Ketua Bidang Pemenuhan Hak Anak Lembaga Perlindungan Anak Indonesia (LPAI), Reza Indragiri Amriel mengungkapkan hal itu menanggapi pernikahan sejoli belia berumur 15 dan 14 tahun di Sulawesi Selatan baru-baru ini.
Hak anak semacam itu, kata Reza, tercantum dalam klaster Konvensi Hak Anak, yakni hak sipil dan kebebasan, lingkungan keluarga dan pengasuhan alternatif, kesehatan dasar dan kesejahteraan, pendidikan, pemanfaatan waktu luang dan kegiatan seni budaya, serta perlindungan khusus.

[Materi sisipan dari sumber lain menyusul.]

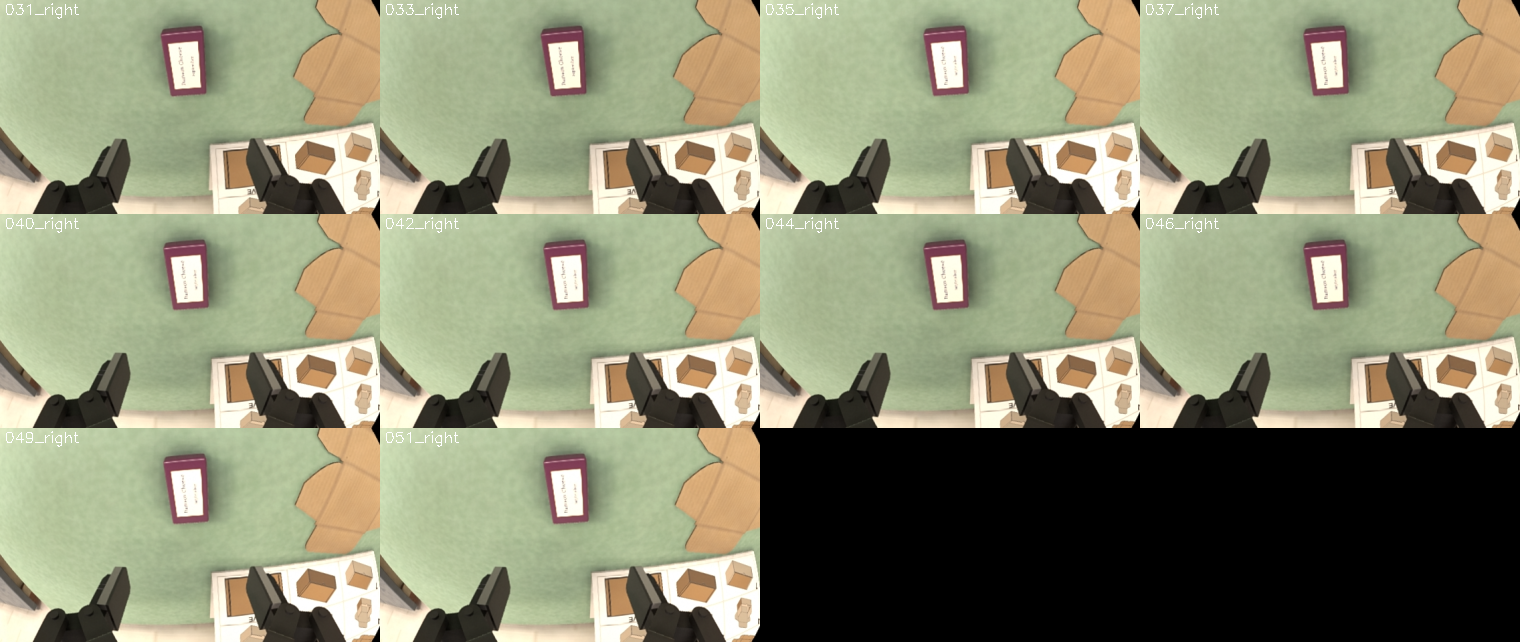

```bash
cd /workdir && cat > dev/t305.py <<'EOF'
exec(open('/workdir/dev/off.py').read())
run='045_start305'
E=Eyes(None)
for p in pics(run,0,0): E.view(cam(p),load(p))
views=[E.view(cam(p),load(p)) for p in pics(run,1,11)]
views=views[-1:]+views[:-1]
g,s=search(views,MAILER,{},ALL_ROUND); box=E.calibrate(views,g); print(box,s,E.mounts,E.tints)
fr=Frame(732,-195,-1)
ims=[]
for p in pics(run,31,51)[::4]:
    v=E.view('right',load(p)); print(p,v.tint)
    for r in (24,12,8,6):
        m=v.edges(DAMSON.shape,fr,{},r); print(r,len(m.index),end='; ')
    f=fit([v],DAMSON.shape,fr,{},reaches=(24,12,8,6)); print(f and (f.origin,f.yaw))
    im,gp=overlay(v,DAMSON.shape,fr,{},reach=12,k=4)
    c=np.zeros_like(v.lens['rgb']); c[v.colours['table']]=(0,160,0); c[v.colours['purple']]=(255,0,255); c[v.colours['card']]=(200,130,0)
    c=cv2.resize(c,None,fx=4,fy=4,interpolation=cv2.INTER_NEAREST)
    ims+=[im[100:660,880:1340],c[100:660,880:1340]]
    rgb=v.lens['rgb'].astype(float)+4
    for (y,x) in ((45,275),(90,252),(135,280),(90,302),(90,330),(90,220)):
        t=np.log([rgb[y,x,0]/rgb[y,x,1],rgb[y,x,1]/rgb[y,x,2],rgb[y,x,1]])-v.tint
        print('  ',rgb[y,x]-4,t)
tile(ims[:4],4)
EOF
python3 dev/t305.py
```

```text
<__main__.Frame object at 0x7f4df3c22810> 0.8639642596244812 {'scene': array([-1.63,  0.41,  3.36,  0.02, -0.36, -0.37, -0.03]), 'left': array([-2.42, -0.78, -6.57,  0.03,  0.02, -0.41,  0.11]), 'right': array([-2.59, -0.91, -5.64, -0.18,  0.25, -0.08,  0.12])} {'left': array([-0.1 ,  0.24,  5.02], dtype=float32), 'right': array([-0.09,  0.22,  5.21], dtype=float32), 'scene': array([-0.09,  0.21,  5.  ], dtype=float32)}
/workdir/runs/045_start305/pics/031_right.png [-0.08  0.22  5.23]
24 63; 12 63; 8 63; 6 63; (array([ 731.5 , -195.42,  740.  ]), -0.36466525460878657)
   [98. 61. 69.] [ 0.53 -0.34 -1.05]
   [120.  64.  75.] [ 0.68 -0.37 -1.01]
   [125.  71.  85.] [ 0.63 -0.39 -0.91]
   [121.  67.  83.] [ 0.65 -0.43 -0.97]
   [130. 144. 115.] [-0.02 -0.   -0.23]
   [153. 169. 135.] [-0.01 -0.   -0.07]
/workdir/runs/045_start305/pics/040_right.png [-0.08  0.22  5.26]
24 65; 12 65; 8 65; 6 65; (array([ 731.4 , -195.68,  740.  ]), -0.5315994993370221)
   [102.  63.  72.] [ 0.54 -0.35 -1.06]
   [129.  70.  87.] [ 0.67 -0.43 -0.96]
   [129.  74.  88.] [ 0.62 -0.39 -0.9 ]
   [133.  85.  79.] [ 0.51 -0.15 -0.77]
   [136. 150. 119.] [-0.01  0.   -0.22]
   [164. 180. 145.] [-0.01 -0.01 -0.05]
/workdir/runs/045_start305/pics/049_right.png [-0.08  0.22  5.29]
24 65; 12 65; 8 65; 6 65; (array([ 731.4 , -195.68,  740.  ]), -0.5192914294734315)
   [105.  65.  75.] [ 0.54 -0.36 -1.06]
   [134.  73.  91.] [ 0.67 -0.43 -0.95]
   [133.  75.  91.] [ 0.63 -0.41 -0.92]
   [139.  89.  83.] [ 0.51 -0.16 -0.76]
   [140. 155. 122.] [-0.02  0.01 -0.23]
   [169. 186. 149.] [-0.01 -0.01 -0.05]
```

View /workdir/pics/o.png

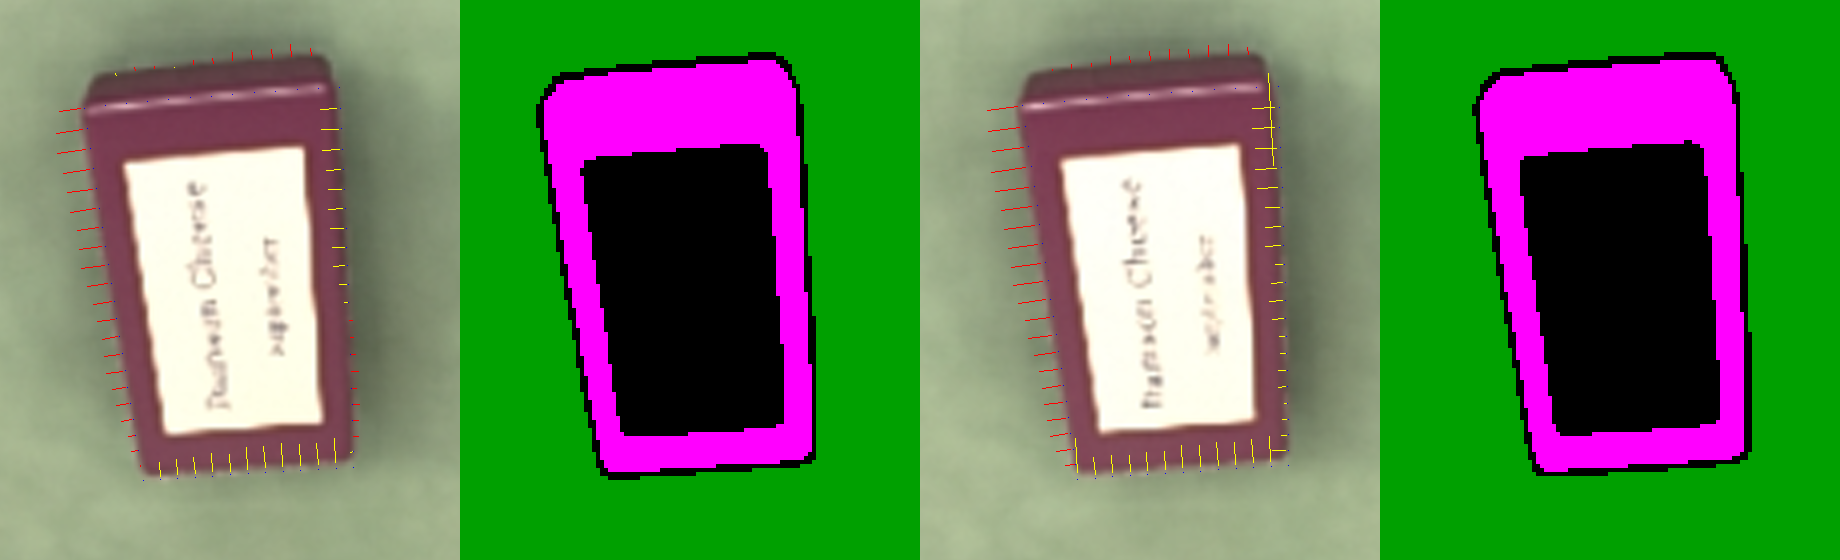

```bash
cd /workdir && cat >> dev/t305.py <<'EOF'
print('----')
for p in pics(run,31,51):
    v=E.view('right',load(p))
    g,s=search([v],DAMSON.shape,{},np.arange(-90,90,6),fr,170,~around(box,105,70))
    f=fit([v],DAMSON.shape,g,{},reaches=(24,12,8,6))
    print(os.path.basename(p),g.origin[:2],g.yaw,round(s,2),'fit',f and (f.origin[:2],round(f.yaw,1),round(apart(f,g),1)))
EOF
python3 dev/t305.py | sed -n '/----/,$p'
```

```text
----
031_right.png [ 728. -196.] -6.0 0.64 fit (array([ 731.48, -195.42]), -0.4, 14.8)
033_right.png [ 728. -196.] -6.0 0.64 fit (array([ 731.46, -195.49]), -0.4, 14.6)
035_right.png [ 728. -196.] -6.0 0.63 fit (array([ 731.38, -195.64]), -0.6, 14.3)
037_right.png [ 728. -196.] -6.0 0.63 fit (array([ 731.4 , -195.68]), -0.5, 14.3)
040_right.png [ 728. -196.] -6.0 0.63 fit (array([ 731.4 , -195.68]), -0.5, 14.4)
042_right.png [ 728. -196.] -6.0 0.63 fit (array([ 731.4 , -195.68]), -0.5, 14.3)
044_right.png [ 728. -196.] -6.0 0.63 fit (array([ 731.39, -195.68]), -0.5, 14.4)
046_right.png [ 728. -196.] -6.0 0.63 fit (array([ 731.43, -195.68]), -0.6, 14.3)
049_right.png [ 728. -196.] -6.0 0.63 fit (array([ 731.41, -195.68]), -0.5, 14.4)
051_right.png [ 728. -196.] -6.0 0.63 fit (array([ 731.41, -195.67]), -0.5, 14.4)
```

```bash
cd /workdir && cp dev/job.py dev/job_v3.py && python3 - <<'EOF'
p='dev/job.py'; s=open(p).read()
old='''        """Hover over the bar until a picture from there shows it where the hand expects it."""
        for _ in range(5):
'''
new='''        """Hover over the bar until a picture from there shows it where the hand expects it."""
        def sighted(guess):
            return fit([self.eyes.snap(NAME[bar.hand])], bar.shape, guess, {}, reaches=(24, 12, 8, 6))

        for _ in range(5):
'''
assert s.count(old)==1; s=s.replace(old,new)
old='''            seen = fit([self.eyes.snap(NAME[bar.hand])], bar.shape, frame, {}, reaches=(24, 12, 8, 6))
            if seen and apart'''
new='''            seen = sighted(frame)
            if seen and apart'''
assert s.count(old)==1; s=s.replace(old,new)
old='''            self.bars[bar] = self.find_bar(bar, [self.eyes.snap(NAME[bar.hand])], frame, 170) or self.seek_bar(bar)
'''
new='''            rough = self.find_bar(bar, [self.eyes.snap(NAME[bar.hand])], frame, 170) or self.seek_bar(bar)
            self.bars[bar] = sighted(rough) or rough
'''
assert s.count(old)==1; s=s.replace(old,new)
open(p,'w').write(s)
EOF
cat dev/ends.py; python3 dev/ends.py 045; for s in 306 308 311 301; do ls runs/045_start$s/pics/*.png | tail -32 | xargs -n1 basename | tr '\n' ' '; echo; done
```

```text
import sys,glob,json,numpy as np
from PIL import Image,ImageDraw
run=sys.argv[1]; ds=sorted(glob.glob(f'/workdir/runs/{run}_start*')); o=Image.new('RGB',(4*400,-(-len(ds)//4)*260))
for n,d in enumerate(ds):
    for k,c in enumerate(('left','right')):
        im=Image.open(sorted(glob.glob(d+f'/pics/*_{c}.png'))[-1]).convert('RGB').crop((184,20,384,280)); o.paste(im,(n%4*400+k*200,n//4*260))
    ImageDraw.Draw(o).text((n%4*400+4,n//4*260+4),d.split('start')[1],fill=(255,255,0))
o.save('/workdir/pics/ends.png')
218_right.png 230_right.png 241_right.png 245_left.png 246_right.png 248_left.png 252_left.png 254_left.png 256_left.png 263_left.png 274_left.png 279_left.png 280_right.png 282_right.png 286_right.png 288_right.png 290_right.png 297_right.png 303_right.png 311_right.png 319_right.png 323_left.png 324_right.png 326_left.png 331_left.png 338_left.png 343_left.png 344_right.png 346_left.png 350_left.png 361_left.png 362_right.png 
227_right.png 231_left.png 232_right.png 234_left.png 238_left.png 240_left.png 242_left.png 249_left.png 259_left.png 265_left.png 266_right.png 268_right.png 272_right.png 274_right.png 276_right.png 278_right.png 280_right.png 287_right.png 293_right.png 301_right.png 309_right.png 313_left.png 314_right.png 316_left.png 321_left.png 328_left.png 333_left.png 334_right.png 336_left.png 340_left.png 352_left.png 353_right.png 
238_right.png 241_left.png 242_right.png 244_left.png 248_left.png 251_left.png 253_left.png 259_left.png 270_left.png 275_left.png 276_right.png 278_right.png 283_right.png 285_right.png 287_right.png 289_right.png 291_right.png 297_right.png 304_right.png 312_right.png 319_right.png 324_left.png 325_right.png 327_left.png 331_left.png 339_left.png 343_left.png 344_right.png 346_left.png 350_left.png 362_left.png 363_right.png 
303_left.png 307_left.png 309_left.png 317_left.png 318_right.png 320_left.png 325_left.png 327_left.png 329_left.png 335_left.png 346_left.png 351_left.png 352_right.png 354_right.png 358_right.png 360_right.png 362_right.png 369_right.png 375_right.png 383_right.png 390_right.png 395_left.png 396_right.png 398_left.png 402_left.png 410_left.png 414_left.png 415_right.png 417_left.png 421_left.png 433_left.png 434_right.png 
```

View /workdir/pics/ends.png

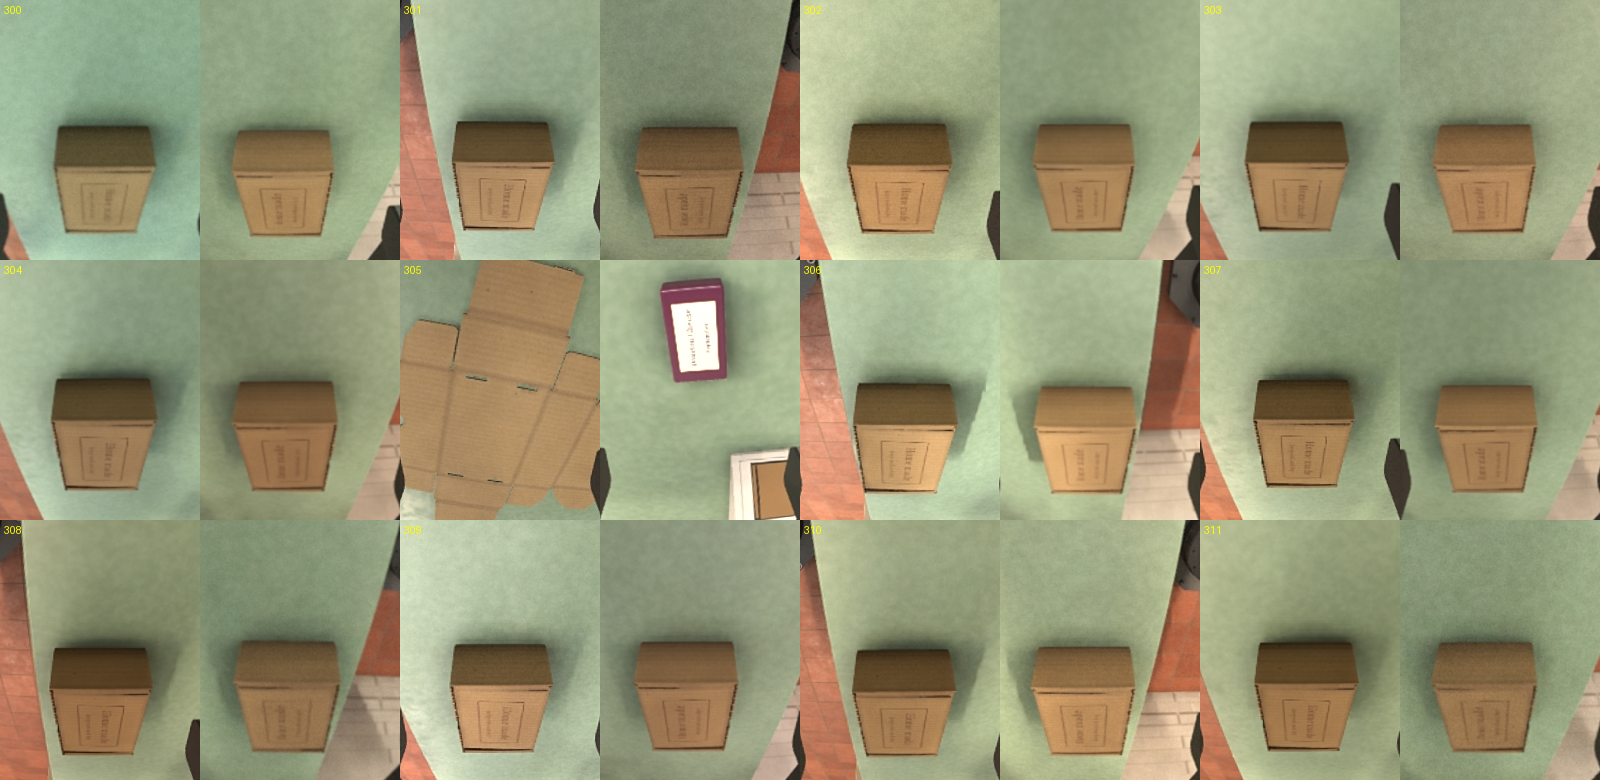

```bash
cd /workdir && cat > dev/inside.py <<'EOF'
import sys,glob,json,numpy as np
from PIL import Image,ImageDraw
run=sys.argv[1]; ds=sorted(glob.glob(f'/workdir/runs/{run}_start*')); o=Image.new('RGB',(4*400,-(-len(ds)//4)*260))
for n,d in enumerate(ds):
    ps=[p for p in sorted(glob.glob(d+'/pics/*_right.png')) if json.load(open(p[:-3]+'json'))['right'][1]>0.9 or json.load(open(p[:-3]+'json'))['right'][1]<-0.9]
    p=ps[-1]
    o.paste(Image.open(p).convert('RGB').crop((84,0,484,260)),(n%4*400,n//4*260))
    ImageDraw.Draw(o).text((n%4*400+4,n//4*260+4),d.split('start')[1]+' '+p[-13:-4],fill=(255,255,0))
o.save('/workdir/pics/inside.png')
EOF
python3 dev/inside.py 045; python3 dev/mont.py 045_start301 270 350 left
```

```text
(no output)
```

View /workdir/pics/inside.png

"Pemenuhan hak ini bakal kian mempermudah pasutri usia dini untuk berperan sebagai keluarga secara optimal," ujarnya dalam pesan tertulis kepada detik.com, Selasa (17/4/2018).
Jika negara melanjutkan dengan program edukasi keluarga seperti keterampilan pengasuhan, semoga para pasutri belia, Reza melanjutkan, hal itu diharapkan akan mampu menjadikan mereka sebagai ayah bunda yang efektif bagi anaknya.
Ia meyakini pendekatan ini dapat menjadi solusi atas perbedaan pengaturan usia minimal memasuki jenjang pernikahan dalam UU Perkawinan dan UU Perlindungan Anak.
"Inilah esensi kepedulian atas fenomena pernikahan dini, ketika negara menjamin pemenuhan hak-hak anak-anak yang menikah dini serta membekali mereka dengan program-program edukasi keterampilan pengasuhan, semoga para pasutri belia itu akan mampu menjadi ayah bunda yang efektif bagi anak-anak mereka," kata Reza.
Badan Koordinasi Keluarga Berencana Nasional (BKKBN) mencatat remaja Indonesia yang sudah memiliki anak jumlahnya cukup tinggi, yakni 48 dari 1000 remaja. Rencana Pembangunan Jangka Menengah Nasional (RPJM) 2015 menargetkan angka pernikahan usia dini sebesar 38 per 1000 remaja.
Tetapi realitas di daerah berkata lain. Kalimantan Barat menjadi daerah tertinggi pernikahan dini. Menurut BKKBN, 108 dari 1000 remaja dilaporkan telah hamil di provinsi itu.